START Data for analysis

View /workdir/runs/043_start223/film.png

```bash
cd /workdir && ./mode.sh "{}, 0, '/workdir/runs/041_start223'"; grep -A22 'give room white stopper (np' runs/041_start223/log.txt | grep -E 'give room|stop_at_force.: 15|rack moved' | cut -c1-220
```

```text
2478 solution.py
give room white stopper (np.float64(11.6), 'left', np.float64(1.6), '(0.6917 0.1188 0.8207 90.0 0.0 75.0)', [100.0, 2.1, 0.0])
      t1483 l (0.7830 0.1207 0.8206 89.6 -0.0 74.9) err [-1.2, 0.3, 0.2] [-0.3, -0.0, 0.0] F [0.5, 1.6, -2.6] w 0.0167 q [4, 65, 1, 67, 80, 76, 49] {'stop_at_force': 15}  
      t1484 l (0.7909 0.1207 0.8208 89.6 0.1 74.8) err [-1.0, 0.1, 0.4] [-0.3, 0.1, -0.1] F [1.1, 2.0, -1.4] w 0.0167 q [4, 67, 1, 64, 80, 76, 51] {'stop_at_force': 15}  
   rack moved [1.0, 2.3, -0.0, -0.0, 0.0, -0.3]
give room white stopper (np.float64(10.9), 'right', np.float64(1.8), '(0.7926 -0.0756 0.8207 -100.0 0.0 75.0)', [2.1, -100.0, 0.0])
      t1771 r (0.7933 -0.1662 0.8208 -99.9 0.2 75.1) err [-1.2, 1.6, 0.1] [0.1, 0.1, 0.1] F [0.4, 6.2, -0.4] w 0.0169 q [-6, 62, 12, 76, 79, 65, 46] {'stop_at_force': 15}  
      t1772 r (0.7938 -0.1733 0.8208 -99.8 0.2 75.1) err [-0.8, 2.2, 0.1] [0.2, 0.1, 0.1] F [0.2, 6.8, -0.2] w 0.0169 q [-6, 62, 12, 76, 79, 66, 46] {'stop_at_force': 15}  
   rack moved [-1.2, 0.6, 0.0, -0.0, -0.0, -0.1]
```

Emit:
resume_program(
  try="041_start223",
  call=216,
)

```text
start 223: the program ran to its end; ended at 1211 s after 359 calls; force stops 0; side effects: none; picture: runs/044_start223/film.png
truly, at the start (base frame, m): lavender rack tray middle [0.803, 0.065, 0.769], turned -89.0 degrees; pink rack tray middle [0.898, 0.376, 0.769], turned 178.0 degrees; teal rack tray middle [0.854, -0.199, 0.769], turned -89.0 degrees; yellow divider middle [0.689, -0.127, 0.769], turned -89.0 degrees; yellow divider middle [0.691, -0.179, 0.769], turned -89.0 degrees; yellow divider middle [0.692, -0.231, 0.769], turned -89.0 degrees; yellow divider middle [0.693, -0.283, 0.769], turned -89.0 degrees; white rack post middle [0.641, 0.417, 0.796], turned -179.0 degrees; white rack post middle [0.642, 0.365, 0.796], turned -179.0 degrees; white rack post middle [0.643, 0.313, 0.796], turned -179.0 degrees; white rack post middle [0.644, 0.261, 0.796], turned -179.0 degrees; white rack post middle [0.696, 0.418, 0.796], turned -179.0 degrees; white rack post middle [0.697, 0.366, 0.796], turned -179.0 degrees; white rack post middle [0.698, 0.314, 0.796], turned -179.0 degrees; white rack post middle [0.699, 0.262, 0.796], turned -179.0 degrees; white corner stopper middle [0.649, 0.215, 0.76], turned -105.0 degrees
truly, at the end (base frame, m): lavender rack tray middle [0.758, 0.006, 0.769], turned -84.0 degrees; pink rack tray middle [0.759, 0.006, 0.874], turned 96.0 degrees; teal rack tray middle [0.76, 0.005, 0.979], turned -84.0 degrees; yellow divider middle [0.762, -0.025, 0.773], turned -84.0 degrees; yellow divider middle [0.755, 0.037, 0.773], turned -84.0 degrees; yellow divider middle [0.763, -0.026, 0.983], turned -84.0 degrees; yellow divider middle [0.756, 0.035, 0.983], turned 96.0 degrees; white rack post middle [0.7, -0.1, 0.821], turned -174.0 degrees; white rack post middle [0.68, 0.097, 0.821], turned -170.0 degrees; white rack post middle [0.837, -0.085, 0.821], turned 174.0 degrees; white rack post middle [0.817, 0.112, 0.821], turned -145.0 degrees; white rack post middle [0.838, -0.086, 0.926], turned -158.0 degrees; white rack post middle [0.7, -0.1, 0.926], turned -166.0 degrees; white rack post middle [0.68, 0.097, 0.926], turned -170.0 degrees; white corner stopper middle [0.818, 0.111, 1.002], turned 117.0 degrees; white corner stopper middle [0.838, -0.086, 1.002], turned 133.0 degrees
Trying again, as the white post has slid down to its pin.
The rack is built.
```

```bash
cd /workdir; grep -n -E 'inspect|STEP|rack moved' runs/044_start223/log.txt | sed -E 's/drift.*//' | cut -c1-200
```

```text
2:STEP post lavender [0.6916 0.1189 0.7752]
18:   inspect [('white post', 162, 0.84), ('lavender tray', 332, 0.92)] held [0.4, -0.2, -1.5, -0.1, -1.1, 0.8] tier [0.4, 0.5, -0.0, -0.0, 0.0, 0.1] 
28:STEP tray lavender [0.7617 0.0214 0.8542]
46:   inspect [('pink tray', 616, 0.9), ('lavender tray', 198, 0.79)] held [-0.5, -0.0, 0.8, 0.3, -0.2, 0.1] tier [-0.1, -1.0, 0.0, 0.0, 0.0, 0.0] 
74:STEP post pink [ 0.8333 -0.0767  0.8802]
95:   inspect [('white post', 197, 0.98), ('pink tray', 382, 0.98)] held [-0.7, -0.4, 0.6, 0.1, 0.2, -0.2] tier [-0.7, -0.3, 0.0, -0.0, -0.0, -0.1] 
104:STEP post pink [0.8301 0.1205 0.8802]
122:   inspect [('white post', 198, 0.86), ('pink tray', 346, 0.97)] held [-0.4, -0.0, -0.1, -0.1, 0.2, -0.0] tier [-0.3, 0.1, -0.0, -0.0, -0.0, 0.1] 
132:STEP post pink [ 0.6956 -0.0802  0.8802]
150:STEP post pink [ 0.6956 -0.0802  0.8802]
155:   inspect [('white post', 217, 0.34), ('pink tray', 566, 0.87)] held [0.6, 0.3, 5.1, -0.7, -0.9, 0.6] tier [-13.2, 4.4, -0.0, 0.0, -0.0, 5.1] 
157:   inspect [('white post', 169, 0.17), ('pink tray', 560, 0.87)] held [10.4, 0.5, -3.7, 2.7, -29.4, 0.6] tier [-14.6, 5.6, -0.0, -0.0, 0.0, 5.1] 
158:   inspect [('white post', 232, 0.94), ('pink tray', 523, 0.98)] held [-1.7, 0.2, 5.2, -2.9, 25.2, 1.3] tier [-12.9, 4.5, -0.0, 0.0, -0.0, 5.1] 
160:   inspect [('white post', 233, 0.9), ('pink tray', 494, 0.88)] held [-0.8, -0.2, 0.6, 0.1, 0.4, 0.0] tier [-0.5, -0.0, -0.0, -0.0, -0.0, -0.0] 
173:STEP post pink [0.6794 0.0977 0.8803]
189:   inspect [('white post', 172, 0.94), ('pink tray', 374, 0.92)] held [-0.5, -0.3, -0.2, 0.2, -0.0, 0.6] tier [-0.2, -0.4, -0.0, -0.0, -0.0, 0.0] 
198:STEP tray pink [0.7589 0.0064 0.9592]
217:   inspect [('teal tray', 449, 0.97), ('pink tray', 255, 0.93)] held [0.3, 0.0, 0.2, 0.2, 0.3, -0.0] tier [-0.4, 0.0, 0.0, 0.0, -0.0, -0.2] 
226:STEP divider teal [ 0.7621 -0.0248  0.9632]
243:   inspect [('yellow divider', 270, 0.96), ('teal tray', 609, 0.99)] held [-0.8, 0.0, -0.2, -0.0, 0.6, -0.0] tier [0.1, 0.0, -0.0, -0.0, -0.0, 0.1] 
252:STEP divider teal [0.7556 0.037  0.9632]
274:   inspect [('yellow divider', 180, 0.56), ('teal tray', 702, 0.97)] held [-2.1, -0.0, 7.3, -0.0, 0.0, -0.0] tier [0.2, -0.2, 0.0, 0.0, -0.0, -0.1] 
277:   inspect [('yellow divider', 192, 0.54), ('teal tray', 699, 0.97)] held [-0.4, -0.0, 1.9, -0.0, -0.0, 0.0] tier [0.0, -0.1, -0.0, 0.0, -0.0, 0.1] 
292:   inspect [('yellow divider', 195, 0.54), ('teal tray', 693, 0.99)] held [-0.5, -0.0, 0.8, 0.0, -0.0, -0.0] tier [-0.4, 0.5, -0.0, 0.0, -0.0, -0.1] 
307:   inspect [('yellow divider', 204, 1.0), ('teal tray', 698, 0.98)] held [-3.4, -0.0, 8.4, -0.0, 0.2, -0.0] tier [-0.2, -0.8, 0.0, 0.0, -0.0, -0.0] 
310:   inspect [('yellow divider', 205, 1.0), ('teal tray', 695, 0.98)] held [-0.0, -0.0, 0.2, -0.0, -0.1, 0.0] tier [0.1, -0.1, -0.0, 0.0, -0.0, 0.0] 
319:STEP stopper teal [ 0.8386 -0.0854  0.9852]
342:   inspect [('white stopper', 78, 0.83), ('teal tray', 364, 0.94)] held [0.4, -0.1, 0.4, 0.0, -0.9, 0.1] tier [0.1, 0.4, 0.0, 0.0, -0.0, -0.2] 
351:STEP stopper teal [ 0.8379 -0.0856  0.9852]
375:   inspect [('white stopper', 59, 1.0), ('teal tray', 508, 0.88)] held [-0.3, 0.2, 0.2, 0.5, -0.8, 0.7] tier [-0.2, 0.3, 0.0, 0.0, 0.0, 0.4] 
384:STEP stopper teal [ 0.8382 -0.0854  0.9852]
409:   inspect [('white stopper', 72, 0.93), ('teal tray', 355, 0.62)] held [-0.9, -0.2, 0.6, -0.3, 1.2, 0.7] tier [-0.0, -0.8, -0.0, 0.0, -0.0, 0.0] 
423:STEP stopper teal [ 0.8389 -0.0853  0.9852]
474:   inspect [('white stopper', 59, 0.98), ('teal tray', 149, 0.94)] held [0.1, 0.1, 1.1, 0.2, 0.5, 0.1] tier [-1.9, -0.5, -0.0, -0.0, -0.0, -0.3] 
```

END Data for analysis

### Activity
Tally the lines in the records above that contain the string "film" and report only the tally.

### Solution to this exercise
2